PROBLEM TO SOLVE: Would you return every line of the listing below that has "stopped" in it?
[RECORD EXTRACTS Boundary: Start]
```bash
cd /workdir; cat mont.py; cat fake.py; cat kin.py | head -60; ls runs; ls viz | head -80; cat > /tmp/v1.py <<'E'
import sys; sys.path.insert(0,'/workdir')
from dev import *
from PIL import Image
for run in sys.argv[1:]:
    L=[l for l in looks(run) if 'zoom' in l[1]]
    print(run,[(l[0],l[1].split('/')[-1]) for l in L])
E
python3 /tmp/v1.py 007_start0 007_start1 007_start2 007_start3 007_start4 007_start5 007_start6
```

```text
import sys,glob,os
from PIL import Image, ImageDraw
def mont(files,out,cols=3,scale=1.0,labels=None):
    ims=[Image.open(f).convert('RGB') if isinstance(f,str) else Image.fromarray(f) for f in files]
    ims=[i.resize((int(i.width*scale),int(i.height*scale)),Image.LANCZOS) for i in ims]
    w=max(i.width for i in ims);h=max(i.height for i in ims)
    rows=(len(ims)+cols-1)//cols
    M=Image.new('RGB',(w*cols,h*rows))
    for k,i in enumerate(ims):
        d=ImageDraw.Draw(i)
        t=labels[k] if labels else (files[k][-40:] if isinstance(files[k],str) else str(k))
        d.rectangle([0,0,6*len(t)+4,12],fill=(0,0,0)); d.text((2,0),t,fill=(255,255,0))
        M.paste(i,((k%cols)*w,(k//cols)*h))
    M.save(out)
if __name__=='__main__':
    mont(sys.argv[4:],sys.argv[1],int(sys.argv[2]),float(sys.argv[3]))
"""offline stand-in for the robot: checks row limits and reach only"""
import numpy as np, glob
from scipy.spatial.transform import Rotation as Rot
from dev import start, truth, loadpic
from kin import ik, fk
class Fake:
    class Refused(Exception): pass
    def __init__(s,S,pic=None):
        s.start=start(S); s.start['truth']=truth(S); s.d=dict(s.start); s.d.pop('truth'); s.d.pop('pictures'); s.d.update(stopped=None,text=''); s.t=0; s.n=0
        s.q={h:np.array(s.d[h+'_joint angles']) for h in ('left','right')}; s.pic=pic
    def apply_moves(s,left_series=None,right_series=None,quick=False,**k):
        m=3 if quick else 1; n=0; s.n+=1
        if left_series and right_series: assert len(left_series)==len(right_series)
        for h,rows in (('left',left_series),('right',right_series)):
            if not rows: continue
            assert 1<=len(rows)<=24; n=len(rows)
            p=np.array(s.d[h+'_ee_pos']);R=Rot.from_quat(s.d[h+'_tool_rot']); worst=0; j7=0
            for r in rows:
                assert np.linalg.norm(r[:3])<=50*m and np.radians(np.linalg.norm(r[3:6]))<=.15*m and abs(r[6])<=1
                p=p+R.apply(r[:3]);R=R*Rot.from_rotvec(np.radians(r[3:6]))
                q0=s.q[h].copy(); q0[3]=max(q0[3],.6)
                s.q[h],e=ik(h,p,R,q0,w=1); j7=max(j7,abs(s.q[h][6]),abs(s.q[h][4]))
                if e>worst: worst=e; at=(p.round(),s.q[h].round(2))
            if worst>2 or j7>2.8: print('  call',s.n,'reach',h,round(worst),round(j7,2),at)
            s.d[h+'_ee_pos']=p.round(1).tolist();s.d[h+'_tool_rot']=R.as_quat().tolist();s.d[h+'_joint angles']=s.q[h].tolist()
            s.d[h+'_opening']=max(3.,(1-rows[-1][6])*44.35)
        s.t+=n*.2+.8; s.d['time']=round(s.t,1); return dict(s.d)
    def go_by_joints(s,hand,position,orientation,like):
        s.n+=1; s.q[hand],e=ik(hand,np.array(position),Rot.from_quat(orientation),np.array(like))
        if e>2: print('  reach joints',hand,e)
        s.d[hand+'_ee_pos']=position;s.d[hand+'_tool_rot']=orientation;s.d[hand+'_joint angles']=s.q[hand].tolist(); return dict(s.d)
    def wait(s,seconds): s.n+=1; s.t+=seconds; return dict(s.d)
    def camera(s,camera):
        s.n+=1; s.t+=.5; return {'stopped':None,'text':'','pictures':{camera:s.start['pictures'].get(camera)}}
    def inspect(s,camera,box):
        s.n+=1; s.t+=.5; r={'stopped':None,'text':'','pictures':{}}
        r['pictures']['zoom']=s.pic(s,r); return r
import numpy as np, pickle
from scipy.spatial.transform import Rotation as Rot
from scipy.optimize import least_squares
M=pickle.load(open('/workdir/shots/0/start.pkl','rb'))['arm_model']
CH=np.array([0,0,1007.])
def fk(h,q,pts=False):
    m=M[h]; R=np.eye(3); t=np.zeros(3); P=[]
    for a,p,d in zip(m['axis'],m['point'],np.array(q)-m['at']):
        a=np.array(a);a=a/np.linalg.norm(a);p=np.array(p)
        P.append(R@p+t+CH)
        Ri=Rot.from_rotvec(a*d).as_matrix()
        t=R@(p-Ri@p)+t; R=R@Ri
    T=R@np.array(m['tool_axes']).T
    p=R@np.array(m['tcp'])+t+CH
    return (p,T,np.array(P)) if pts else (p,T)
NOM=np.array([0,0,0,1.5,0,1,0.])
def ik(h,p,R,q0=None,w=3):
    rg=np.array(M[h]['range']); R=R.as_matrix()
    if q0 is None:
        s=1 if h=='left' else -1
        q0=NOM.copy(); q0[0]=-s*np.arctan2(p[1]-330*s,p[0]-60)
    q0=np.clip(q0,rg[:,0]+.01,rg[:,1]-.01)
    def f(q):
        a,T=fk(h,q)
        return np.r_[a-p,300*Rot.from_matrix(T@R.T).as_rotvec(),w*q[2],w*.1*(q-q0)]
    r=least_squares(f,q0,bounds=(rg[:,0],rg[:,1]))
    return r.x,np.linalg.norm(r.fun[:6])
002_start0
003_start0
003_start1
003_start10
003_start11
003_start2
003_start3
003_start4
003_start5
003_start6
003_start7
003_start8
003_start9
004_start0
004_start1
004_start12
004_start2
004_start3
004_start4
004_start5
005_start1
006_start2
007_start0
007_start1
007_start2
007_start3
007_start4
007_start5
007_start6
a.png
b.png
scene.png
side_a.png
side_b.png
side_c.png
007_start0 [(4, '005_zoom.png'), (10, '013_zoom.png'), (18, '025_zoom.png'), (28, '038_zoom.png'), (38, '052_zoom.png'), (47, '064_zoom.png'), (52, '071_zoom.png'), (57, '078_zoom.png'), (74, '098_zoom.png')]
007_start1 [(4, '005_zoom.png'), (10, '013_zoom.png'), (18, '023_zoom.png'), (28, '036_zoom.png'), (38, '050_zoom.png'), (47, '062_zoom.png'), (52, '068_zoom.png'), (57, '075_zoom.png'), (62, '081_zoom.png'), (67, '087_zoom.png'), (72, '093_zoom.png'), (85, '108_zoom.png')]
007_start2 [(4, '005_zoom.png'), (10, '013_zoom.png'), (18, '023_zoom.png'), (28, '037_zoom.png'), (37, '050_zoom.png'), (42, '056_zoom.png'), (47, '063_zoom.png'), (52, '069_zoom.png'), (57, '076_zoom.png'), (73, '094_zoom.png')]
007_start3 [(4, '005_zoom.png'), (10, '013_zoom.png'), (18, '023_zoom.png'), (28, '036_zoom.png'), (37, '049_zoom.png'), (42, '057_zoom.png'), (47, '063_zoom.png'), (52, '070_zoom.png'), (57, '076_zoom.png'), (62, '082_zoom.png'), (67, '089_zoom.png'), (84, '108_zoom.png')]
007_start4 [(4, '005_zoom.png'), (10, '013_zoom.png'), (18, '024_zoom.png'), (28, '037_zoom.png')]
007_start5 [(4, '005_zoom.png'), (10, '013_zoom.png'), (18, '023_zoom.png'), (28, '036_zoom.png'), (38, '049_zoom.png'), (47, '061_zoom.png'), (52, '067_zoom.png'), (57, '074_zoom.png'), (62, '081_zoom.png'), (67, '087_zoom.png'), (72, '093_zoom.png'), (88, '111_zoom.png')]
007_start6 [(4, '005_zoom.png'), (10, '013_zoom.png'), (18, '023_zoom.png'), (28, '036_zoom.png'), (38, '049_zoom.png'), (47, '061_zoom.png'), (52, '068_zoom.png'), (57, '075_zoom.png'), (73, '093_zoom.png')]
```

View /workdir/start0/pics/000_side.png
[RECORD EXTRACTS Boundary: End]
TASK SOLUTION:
        s.start=start(S); s.start['truth']=truth(S); s.d=dict(s.start); s.d.pop('truth'); s.d.pop('pictures'); s.d.update(stopped=None,text=''); s.t=0; s.n=0
        s.n+=1; s.t+=.5; return {'stopped':None,'text':'','pictures':{camera:s.start['pictures'].get(camera)}}
        s.n+=1; s.t+=.5; r={'stopped':None,'text':'','pictures':{}}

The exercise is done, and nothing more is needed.